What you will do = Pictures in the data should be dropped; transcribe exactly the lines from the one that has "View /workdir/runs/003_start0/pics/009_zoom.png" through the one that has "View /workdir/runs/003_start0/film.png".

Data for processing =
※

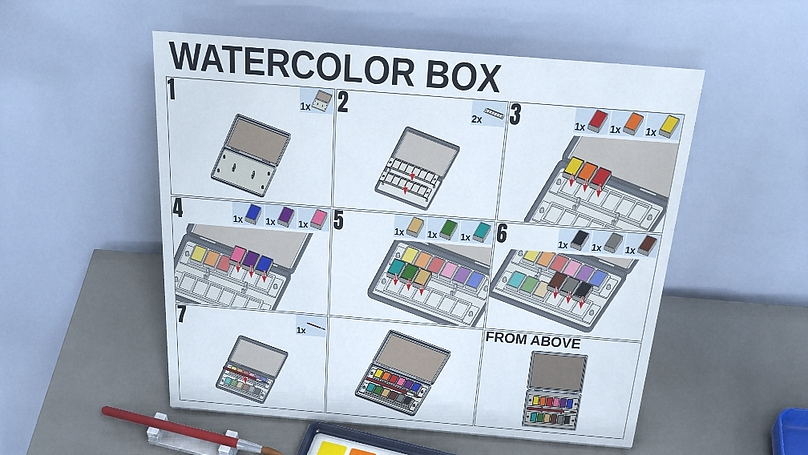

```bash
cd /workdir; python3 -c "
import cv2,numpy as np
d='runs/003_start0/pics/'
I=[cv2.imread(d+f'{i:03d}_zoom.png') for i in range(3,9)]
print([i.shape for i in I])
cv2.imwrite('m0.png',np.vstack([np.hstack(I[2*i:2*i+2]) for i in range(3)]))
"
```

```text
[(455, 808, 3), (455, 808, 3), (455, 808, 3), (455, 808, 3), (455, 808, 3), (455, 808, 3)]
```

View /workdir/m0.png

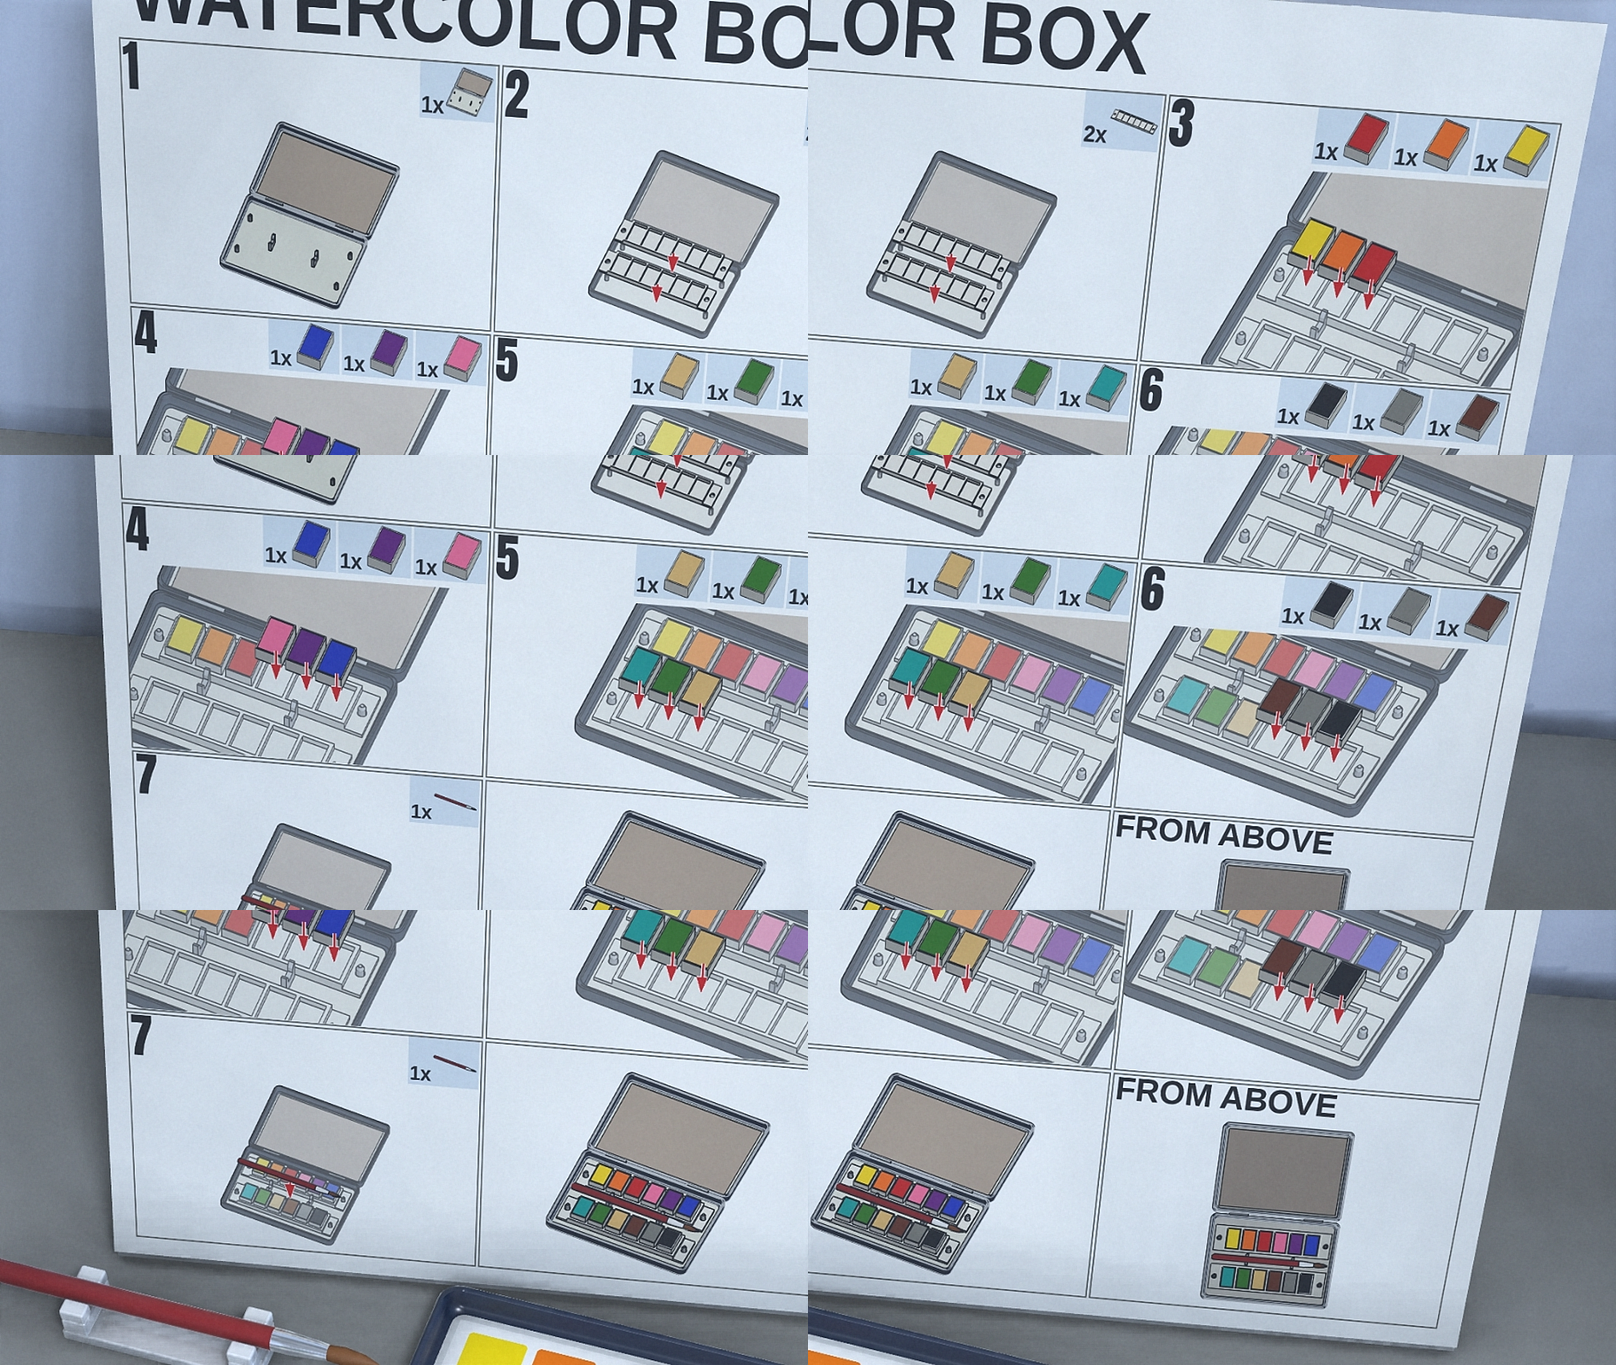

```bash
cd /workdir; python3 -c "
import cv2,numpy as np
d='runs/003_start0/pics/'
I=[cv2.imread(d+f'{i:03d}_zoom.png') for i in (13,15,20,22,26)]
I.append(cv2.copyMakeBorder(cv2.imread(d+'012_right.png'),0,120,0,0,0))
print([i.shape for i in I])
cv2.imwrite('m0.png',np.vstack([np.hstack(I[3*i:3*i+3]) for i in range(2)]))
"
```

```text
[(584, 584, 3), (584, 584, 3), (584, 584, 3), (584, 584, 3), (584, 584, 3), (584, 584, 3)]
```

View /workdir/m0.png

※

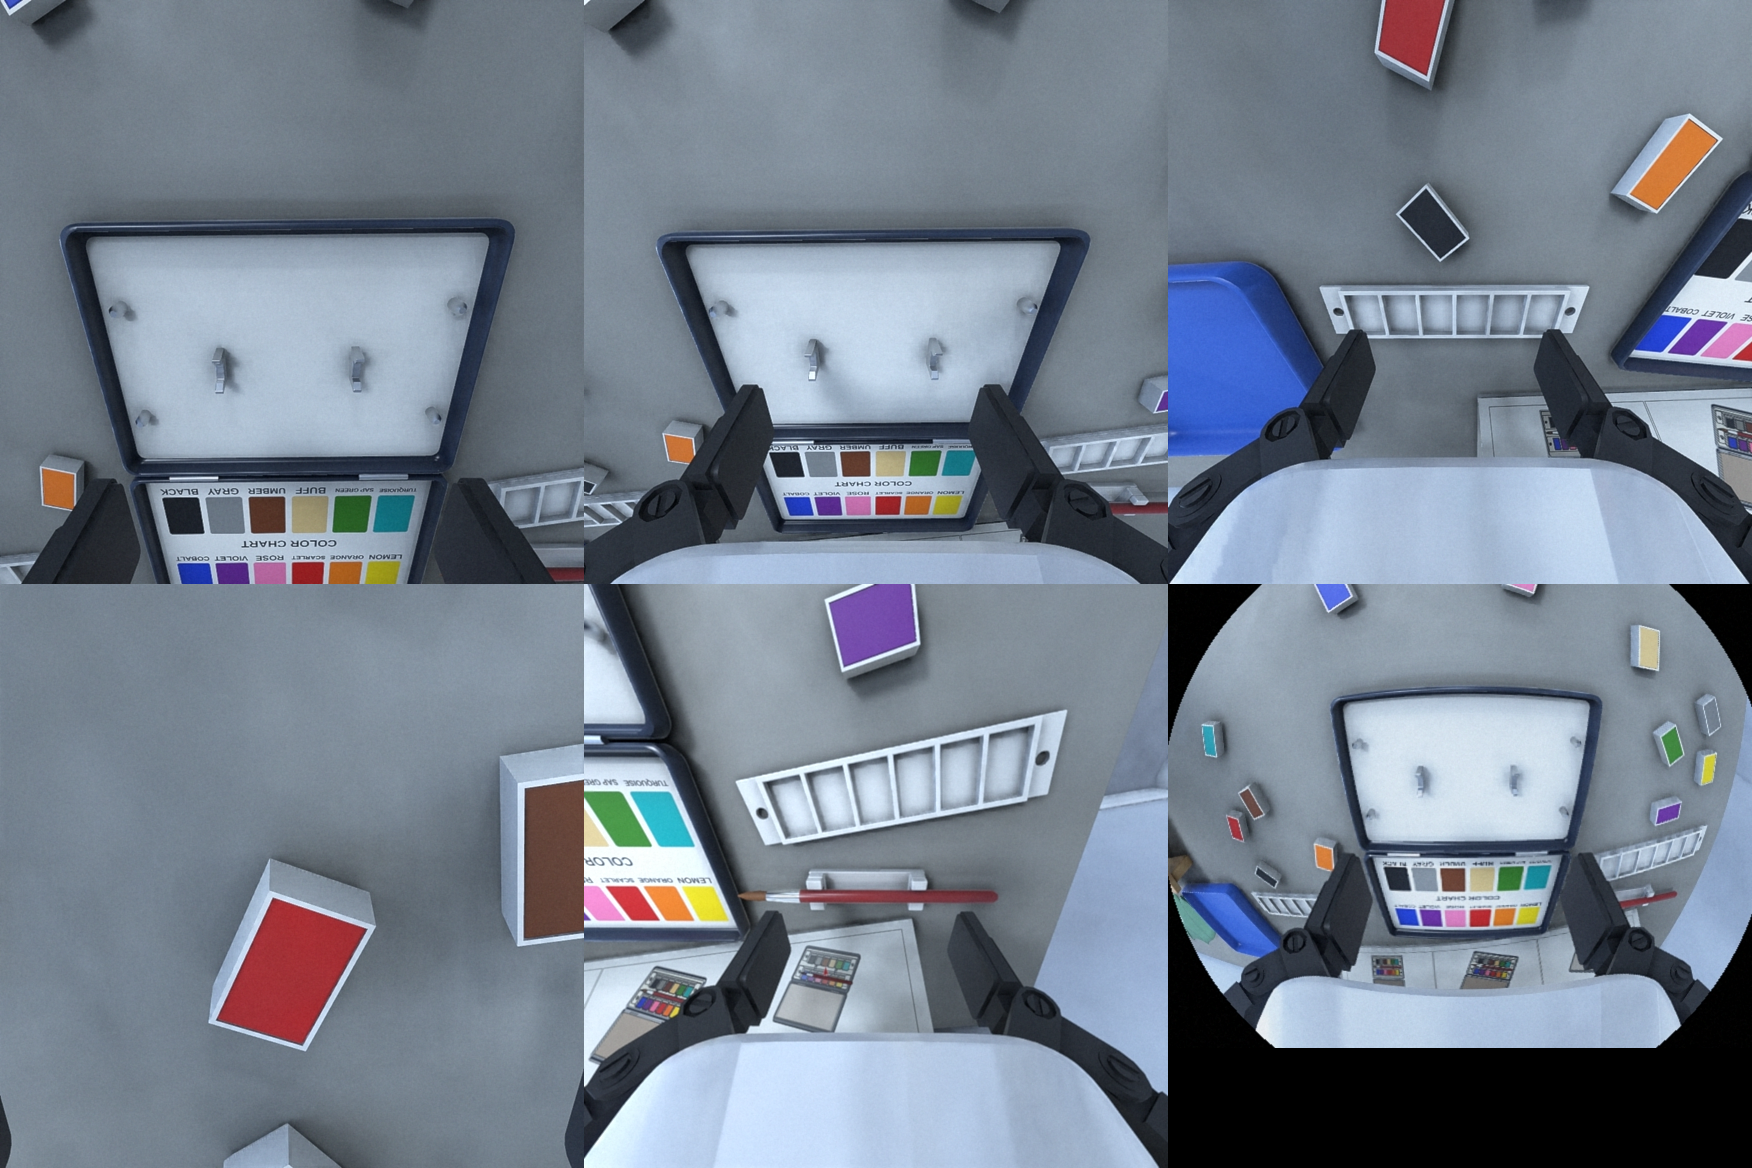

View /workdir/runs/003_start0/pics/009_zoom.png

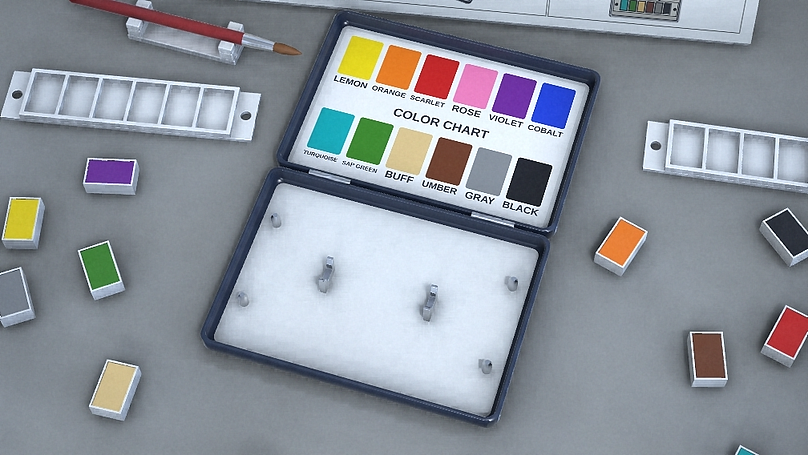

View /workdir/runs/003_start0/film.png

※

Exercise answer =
View /workdir/runs/003_start0/pics/009_zoom.png


View /workdir/runs/003_start0/film.png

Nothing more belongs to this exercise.